The best way to attract Rainbow Lorikeets to your garden is to grow native plants.

Putting a bird bath in your yard is also a good idea, because lorikeets love to splash around and clean their feathers after feeding.

Don’t give Rainbow Lorikeets other kinds of food, such as biscuits, bread or seeds. They may become dependent upon these sources of food and become less inclined to forage in the wild. Eating seeds can actually cause damage to their tongue and beak. Let them feed on native plants.

Rainbow Lorikeets love:

  • Pollen and nectar – their favourite foods are nectar and pollen from native flowers such as grevilleas, callistemon (bottlebrushes) and banksias. Nectar gives them energy, and pollen provides protein for healthy feathers.
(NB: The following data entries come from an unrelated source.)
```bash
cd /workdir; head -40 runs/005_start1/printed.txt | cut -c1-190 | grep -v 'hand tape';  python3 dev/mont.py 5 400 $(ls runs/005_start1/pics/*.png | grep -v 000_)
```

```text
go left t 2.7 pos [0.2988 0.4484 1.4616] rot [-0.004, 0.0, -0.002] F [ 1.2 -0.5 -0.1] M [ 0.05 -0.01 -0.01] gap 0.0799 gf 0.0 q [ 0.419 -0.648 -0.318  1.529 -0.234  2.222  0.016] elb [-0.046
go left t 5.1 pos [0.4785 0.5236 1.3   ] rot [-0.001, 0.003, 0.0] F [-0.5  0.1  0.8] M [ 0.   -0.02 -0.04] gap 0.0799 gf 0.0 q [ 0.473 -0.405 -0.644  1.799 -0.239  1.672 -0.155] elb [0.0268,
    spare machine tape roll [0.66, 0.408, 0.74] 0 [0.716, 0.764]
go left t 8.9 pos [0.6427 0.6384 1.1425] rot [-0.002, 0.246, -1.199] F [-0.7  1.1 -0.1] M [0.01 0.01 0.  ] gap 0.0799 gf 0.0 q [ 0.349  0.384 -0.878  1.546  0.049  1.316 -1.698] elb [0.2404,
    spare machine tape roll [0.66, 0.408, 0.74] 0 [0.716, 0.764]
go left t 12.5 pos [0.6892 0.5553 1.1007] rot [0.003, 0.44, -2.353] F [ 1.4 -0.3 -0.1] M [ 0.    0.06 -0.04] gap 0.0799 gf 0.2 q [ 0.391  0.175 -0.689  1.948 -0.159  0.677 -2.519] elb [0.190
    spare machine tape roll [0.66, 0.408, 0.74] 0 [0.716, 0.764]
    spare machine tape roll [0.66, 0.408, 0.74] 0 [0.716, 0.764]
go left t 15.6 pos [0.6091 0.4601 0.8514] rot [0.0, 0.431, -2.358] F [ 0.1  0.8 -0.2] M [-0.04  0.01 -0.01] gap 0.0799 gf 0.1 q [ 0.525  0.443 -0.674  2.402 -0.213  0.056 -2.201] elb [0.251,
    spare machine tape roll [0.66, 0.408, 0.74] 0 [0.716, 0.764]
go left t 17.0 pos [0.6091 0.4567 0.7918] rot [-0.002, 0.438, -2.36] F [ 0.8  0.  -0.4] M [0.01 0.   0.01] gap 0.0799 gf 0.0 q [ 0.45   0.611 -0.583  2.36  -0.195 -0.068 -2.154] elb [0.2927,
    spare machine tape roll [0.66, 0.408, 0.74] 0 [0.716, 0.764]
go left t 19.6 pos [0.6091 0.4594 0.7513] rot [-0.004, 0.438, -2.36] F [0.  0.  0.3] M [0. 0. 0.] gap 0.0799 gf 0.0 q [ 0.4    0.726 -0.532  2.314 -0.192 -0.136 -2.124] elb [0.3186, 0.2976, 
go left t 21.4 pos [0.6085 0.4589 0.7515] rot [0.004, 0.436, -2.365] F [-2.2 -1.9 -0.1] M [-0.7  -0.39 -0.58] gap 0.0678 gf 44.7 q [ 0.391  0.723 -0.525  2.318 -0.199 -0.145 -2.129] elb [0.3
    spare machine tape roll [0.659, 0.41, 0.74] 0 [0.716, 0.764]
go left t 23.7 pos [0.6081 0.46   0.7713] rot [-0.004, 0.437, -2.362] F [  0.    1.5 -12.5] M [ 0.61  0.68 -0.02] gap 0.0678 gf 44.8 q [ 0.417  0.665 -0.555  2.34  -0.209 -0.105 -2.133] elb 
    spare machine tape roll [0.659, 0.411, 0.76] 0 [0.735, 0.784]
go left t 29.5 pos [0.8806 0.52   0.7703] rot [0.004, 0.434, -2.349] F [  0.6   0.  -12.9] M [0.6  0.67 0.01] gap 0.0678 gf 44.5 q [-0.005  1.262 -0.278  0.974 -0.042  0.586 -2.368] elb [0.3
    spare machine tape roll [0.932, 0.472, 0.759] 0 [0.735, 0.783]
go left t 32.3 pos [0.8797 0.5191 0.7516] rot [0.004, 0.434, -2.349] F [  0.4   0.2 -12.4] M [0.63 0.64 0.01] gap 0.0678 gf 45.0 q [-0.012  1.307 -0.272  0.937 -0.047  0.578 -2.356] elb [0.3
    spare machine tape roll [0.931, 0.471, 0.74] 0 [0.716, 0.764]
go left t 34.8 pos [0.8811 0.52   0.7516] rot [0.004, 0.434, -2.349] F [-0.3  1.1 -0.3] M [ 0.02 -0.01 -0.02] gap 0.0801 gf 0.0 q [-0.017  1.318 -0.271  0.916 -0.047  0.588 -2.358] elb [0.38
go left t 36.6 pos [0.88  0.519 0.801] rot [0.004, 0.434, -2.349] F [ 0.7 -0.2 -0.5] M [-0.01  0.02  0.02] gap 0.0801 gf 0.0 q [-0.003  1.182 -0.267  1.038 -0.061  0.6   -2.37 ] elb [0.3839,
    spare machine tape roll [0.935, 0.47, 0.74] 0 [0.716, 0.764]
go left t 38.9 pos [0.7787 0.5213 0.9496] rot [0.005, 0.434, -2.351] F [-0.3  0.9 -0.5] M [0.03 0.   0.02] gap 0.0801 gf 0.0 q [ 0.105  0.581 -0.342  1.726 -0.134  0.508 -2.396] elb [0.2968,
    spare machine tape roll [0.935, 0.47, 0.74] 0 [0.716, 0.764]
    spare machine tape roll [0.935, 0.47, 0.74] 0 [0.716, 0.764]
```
They also feed on fruits and small insects.
  • Trees with hollows – these are perfect for making nests.

But they don’t like:

  • The wrong food – grinding seeds and grain can cause damage to their beak and tongue, so it’s important to let them eat food from the wild.
  • Other birds – a lorikeet will chase a much bigger bird away from food.
  • Cats, dogs and foxes – these animals can disturb or chase lorikeets while they’re feeding.

Try to:

  • Plant flowering native shrubs, like banksias, grevilleas and bottlebrushes.
  • Encourage your neighbours to plant native trees across your neighbourhood – they will eventually provide a larger habitat.
  • Take time out to watch lorikeets – it’s a pleasure to watch them clowning around.


  • Feeding lorikeets, particularly processed foods such as biscuits or bread. Although they have a sweet tooth, their digestive system cannot cope with artificially refined sugar.
  • Removing trees that have hollows suitable for nest sites.

Don’t be surprised if:

  • You see lorikeets feeding at the same time each day.
  • They nest in a tree hollow in your backyard.
  • You hear shrill shrieking notes as they fly swiftly overhead.